AŞIK SEYRANİ
Aşık Seyrani, 19. Yüzyılın önemli halk şairlerinden biridir. Seyran inin bestelenmiş olan pek çok şiiri gerek halk müziği ve gerekse de Türk sanat müziği repertuarında yerini almıştır. Asıl adı Mehmet olan Seyrani, Kayseri nin Develi ( everek ) ilçesinde 1800 yılında dünyaya gelmiştir. Kendisinin fazla gezip dolaşmasından dolayı bu ismi aldığı söylenir.
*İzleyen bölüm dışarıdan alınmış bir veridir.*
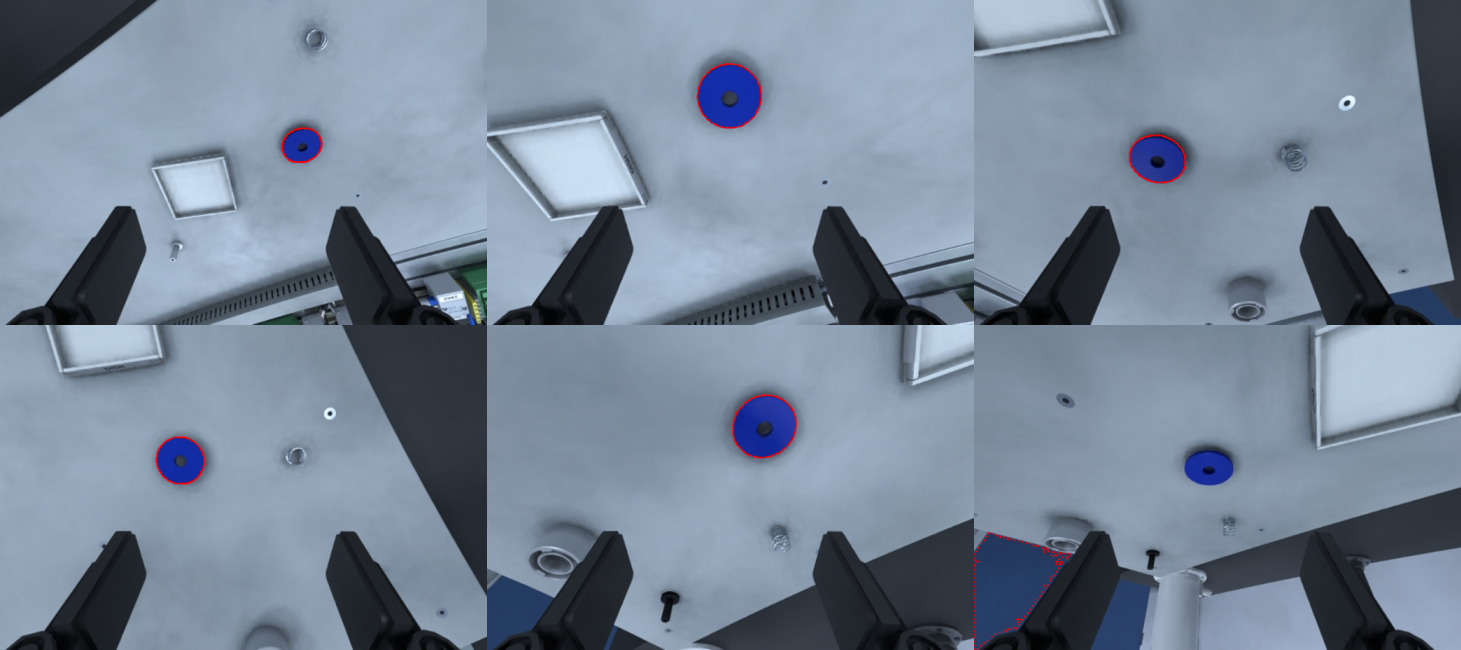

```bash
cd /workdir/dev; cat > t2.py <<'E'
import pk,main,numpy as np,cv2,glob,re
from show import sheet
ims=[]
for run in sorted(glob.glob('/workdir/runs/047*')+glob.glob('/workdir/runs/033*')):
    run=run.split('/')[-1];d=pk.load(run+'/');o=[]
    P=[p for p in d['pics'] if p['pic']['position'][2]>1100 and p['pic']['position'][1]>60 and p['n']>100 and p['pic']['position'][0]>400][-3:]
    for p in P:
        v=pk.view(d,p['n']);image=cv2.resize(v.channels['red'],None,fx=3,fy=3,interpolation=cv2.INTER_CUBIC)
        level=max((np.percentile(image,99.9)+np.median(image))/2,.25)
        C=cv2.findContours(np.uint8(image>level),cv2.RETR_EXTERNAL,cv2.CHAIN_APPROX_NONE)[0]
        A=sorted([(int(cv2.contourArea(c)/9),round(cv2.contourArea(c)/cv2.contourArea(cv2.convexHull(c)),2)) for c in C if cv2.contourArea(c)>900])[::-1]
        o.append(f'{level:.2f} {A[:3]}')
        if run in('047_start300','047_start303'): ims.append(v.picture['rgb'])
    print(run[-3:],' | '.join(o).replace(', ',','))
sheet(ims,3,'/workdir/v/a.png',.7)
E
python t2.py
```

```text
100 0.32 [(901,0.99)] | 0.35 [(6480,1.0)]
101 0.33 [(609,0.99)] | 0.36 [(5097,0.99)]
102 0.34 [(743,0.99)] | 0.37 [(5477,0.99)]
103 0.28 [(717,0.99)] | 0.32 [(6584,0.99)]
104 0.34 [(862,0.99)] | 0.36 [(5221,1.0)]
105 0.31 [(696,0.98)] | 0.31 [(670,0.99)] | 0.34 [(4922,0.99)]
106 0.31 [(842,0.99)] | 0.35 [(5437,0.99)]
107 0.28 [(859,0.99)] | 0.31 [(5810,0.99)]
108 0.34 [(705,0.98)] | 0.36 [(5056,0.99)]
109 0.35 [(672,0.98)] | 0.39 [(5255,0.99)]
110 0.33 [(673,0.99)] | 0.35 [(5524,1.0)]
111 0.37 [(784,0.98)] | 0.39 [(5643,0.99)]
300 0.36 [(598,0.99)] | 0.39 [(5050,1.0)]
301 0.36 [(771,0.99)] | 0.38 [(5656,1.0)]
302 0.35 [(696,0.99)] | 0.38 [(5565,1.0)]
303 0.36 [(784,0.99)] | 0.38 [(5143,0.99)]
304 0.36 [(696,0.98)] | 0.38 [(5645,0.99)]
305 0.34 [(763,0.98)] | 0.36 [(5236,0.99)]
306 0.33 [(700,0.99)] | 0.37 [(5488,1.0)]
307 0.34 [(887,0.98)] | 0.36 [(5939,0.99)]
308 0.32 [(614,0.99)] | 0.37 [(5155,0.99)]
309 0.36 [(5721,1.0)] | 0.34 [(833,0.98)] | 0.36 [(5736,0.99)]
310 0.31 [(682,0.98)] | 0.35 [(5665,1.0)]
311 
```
Seyrani’nin ünlenmesinde sosyal hayattaki haksızlıklar ve yolsuzluklar karşısında cesurca söylediği taşlamalarının önemli yeri vardır.
Alemde bir devir dönüyor amma
Devri İngiliz mi Frenk mi bilmem
Halli asan değil müşgil muamma
Zülmi zalim göğe direkmi bilmem
Asıl adı Mehmet olan Seyrani Develi’nin Elbiz dağlarında kaybolduktan bir hafta sonra baygın vaziyette bulunur. 15 yaşında ki Mehmet kendine geldiğinde bir tuhaftır ve Seyrani olarak ilk deyişini söyler.
Bu gece uykuda gördüm bir mana
Ne ben yorabildim ne de yoran var
Erenler bir nişan dikmiş meydana
Ne ben vurabildim ne de vuran var
Bülbül olur güle binbir müsemma
Marifet değildir ilmi muamma
Seyrani’yim benim derdim çok amma
Ne ben derim ne derdimi soran var
1830 lu yıllarda İstanbul a giden Seyrani 40 kadar halk şairiyle birlikte saraya davet edilerek Padişah Abdulmecit’in huzuruna çıkar. Saray tarafından düzenlenen çeşitli yarışmalara katılır, dönemin ünlü halk şairleriyle atışmalar yaparak hünerlerini sergiler. Fakat Seyrani’nin doğruluktan ve iyilikten yana bir yapısının olması haksızlıkları dile getirmesini beraberinde getirir.
Gelmez artık şu dünyanın iyisi
Vezir olmuş has ahırın seyisi
İtin emmisidir kurdun dayısı
Sürüyü güdecek çoban kalmadı
Topkapı sarayı varken, halk sefalet ve yoksulluk içindeyken, sultan Abdulmecit tarafından Dolmabahçe sarayının inşa edilmesini Seyrani şu mısralarla tenkit eder.
Seyrani yüreğim yandı köz oldu
Gidelim bu yerden mevsim yaz oldu
Eski sarayları beğenmez oldu
Yere sığmaz oldu sultan olanlar
Bir süre sonra saraya karşı kullandığı dilden dolayı İstanbul dan kaçarak ayrılmak zorunda kalır.
Yedi yıl eylendi kaldı seyrani
Bütün tahsil etti ilmi irfani
sendeyken her türlü mürüvvet kani
Bulmadım derdime çare İstanbul
İstanbul da barınamayan seyrani Develi den Halep e oradan da mısır a gider. Arap coğrafyasında ki hayatı üç yıl sürer.
Aşkın sermayesi kara bağlattı
Bazen düşündürdü bazen ağlattı
Kader seyrani’yi Halep e attı
Çıkmayan bu candan bezer ağlarım
Seyrani’nin yare dönmez yolları
Başa zindan oldu Halep çölleri
Sert esiyor bana seher yelleri
Nazlı yardan selam gelmez ağlarım
Kaynaklar Seyrani’nin 1866 da Develi de vefat ettiğini yazmaktadır.